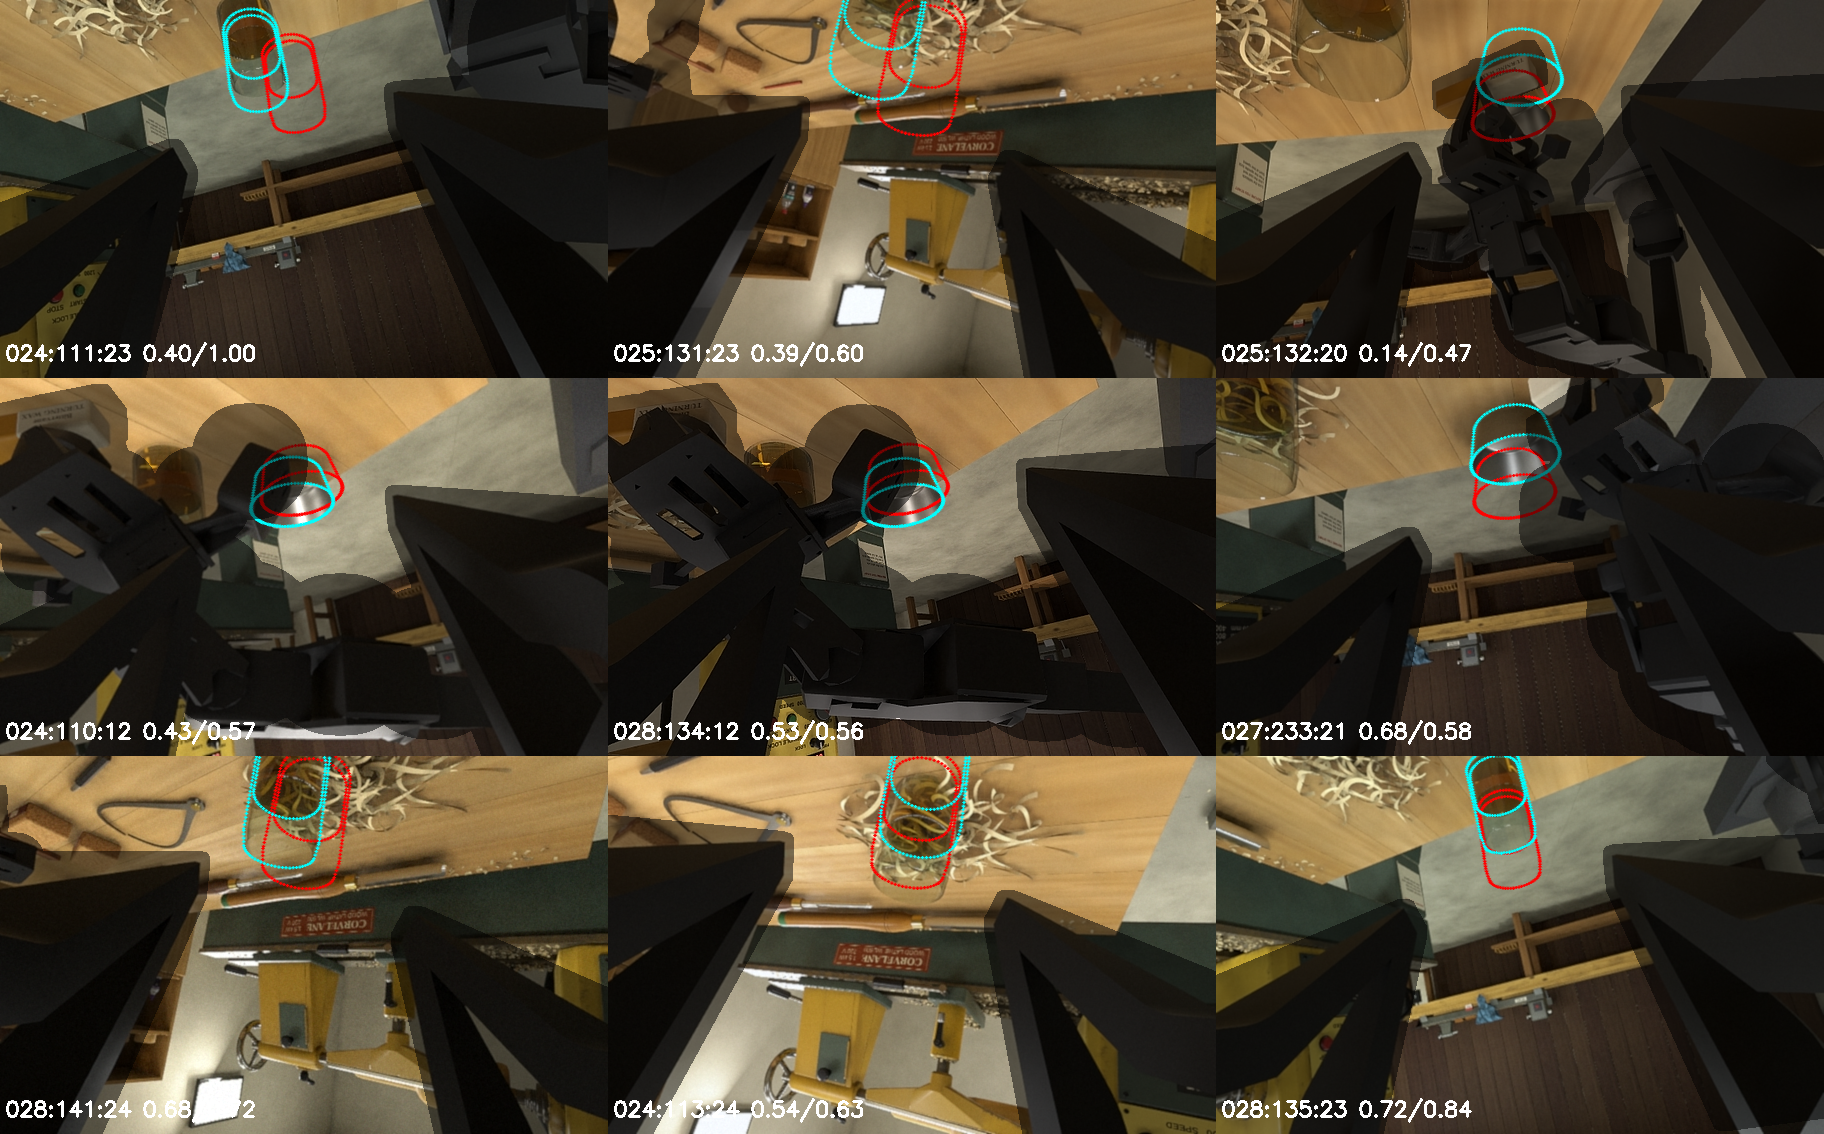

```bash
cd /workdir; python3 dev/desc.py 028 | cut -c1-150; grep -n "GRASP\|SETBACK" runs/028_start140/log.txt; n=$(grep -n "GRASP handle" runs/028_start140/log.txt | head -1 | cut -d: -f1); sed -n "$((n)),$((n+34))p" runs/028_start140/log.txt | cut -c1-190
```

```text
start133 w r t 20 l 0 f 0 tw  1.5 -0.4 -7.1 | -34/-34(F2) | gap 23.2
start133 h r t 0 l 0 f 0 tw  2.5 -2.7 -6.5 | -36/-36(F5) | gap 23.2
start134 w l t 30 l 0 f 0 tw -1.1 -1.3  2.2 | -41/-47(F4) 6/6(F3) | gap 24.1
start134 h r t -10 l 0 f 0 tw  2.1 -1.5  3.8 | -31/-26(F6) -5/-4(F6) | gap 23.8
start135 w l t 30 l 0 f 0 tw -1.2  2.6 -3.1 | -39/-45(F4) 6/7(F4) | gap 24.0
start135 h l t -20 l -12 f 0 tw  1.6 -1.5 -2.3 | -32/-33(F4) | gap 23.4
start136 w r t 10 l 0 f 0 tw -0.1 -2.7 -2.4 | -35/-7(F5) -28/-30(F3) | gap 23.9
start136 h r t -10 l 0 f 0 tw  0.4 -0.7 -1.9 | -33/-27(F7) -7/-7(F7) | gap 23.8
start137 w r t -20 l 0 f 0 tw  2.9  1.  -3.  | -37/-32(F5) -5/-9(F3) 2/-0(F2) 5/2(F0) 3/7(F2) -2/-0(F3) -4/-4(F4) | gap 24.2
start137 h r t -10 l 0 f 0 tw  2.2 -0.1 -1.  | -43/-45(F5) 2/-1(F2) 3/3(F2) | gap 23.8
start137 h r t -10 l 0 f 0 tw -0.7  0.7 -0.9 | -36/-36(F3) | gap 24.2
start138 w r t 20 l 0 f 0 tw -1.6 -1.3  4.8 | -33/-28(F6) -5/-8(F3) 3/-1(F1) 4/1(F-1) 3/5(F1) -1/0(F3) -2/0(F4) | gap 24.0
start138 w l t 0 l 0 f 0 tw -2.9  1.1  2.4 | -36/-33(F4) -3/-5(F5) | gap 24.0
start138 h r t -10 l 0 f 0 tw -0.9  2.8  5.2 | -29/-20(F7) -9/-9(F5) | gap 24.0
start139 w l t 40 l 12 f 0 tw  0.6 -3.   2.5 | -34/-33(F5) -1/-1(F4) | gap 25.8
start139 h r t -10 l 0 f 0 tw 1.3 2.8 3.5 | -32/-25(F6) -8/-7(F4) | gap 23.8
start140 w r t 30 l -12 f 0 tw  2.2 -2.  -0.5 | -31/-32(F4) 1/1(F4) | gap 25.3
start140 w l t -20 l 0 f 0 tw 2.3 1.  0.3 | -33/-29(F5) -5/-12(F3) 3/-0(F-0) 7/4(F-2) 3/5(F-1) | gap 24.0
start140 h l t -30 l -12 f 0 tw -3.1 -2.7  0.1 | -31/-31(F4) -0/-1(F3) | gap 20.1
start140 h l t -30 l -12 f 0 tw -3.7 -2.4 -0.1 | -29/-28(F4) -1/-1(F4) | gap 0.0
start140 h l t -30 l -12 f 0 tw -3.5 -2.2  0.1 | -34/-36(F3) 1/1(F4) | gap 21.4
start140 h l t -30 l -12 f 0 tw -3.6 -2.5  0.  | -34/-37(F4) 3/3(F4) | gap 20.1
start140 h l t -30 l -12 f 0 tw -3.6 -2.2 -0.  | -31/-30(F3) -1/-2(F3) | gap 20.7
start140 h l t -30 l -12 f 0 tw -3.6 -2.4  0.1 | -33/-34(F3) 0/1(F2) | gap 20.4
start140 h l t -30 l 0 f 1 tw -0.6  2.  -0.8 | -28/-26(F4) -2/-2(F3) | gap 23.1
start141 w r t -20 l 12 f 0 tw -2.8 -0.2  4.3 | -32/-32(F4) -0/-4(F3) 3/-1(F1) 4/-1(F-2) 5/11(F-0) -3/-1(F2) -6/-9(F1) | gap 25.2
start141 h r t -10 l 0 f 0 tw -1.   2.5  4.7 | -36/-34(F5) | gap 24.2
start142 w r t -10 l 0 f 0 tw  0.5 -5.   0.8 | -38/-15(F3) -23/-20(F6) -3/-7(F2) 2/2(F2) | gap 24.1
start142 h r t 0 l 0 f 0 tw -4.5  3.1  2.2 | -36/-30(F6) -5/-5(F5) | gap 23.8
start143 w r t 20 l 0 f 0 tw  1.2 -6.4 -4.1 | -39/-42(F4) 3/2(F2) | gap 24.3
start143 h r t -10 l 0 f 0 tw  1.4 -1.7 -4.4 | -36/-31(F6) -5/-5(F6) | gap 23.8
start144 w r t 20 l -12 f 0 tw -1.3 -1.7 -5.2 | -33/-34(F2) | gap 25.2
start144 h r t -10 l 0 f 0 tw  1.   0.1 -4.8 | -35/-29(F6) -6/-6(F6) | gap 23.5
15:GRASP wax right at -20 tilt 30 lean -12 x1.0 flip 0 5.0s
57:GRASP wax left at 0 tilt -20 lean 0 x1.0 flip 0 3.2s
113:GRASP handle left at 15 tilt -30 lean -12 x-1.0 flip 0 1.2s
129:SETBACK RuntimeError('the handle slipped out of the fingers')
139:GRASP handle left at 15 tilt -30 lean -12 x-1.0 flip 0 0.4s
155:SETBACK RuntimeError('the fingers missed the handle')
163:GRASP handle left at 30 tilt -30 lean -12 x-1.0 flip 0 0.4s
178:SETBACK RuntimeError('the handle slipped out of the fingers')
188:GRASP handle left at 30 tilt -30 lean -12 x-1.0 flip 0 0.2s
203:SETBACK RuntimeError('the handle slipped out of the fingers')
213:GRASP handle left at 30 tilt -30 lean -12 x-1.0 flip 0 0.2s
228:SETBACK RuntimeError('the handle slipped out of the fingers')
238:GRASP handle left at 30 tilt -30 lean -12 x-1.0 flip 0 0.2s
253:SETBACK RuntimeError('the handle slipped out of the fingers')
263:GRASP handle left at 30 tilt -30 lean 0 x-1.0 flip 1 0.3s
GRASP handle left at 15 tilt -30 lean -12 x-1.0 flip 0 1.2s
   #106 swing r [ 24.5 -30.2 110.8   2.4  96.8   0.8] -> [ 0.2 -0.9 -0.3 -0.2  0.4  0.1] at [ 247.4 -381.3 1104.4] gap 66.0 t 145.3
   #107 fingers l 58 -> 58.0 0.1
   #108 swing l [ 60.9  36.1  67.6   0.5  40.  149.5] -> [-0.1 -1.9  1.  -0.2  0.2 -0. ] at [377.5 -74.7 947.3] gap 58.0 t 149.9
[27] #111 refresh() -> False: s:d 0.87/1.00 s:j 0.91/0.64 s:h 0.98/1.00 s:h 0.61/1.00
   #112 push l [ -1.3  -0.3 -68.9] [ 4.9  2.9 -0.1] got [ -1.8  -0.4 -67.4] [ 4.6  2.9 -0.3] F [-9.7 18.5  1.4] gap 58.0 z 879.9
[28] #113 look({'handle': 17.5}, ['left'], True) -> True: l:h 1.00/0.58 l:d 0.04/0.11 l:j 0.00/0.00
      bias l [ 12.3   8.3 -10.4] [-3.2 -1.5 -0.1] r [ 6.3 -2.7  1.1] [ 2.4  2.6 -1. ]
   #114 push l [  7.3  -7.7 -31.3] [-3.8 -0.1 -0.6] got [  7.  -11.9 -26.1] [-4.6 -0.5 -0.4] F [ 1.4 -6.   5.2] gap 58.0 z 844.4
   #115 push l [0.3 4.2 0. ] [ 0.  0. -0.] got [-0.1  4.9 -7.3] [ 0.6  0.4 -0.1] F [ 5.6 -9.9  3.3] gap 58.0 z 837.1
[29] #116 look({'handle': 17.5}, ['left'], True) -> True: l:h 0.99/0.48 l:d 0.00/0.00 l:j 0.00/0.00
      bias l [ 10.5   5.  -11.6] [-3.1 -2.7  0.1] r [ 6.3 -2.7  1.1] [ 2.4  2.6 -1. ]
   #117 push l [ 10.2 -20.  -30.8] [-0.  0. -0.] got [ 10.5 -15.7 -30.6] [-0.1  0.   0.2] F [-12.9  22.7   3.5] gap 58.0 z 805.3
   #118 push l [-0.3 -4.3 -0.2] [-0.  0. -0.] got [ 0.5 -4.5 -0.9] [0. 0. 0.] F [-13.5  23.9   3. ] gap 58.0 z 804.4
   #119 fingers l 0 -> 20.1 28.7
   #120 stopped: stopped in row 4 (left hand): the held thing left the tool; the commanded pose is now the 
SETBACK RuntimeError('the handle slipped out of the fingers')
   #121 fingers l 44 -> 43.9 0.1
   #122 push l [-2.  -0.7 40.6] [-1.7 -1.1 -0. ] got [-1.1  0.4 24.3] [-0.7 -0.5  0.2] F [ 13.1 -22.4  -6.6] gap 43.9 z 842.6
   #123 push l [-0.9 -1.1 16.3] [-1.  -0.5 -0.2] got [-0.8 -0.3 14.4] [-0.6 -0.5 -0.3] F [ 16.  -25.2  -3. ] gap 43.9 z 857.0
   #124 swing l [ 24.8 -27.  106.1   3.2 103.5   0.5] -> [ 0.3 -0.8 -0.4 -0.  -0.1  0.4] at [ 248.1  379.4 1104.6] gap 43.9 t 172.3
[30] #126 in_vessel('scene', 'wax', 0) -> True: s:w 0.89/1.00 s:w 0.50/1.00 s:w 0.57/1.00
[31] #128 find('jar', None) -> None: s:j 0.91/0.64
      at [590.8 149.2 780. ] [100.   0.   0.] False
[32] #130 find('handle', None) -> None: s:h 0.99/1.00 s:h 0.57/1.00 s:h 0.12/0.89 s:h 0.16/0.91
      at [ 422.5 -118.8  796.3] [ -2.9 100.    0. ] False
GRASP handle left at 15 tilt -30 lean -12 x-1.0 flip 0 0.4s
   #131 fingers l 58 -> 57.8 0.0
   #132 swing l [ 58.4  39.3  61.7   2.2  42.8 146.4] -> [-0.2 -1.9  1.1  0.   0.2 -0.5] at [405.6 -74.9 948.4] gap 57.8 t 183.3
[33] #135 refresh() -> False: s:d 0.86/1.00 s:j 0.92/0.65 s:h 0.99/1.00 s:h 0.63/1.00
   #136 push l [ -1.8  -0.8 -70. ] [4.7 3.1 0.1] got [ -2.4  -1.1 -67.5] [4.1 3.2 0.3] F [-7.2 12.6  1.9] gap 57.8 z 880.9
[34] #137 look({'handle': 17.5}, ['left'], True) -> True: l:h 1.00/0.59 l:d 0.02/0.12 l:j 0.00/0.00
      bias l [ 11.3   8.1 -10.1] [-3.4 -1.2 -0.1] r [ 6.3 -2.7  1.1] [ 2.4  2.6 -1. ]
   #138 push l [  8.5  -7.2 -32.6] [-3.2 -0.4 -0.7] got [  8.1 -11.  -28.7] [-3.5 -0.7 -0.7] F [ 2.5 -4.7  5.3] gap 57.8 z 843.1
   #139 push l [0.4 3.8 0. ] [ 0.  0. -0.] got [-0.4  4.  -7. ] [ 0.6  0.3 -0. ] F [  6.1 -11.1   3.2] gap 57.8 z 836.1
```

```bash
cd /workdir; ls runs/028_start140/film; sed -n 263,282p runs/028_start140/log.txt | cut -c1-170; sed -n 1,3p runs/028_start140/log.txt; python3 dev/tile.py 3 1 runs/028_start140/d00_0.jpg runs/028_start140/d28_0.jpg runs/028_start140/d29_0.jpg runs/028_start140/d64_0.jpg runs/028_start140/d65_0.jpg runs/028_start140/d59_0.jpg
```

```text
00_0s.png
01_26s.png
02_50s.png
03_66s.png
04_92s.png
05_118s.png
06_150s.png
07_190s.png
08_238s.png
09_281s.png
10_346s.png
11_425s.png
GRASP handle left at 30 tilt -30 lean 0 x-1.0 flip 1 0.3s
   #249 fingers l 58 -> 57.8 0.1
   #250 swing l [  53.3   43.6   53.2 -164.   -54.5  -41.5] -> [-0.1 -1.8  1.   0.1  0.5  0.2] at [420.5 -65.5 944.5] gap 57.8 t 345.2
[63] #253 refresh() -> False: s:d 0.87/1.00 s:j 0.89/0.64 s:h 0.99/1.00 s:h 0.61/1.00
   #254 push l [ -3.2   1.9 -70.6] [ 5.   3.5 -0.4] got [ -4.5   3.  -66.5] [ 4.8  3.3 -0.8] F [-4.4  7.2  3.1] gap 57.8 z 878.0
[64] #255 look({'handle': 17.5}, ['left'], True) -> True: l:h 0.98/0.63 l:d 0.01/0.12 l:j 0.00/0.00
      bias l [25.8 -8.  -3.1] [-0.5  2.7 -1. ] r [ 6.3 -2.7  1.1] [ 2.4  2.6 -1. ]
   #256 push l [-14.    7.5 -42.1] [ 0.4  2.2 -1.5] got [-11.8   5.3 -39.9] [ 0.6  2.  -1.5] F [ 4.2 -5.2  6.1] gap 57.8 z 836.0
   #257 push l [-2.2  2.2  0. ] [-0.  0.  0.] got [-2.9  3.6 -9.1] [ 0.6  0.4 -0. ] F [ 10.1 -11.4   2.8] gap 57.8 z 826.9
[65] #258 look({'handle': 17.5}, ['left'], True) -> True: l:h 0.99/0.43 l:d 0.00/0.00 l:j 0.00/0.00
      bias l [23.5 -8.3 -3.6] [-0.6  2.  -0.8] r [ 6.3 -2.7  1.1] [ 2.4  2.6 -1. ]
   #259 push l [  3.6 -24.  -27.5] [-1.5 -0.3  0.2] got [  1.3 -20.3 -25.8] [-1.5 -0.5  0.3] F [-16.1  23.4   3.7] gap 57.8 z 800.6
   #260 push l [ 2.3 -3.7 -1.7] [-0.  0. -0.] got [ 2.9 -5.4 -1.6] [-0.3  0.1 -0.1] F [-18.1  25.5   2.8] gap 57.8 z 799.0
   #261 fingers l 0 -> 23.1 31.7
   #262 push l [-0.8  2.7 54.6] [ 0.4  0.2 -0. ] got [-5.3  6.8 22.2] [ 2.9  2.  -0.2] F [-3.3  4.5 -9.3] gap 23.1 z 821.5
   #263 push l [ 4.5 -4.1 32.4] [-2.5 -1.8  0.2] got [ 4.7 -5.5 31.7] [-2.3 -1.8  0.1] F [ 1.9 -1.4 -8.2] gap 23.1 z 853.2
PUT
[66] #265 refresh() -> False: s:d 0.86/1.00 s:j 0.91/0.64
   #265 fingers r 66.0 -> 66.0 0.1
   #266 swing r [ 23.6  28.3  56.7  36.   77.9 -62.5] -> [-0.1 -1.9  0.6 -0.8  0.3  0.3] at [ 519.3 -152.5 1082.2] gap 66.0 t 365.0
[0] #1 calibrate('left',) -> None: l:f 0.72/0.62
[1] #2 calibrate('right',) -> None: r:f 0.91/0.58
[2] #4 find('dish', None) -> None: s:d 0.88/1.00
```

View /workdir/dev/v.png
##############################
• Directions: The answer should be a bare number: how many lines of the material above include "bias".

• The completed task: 5